Bowl found at CT yard sale valued at up to $500,000

Lawrence Kim
Марта 4, 2021

The rare porcelain bowl - one of only seven in existence - slipped the notice of a number of people when it was up for sale past year, but one (unidentified) antiques enthusiast near New Haven snapped it up, without haggling over the price, and sent photos to an expert to be evaluated. Yet to the everyday punter, it resembled nothing more than your run-of-the-mill cut of white porcelain adorned with cobalt blue floral paintings. "The style of painting, the shape of the bowl, even just the color of the blue is quite characteristic of that early, early 15th century period of porcelain".

The bowl is set to be auctioned in NY on 17 March by Sotheby's auction house, which describes the find in its listing as "exceptional and rare".

Soon, Angela McAteer and Hang Yin, the auction house's experts on Chinese ceramics and art, responded saying that they realized right away that there was something remarkable about this item.

Even though there were no scientific tests done, but the trained eyes and hands of specialists could identify the specialty of the bowl. The bowl was very smooth to the touch, its glaze was silky and the color and designs are distinctive of the period.

They confirmed it was from the 1400s when they were able to look at it in person.

The bowl came from the court of the Yongle Emperor, who ruled from 1403 to 1424 - a period of celebrated porcelain production.

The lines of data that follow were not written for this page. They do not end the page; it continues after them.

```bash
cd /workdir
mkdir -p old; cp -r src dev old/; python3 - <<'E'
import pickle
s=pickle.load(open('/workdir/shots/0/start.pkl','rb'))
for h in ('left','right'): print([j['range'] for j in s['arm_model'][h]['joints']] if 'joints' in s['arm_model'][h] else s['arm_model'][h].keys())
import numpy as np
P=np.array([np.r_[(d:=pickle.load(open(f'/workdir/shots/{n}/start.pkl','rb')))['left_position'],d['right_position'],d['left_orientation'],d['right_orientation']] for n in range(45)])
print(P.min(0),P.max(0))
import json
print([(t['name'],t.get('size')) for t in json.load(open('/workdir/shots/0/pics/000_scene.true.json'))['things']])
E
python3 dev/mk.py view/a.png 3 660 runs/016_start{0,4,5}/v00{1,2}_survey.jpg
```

But McAteer says experts are unlikely to ever know exactly how the bowl made its way from China to the junk sale. The interior is decorated with a central medallion enclosing a formalized quatrefoil motif encircled by a narrow band of alternating stylized florets formed of dots and leaves, and further wreathed by elaborate interlocking strapwork forming heart-shaped petals enclosing trefoils, the cavetto with eight dianthus blossoms borne on undulating leafy foliate scrolls, all below a row of pendent trefoils and a band of zigzag lines and clusters of circles around the rim. There are also intricate patterns at the top of both the outside and inside.

Most of the six-inch bowl's siblings are in museums. No others are in the United States.

Five of the bowls are in museums: two in Taiwan, two in London and one in Tehran. McAteer said it's possible it was passed down through generations of the same family who did not know how unique it was.

McAteer told the AP that she is always stunned that finds like the man's can still happen and that, for her, the excitement of discovered treasures never wanes.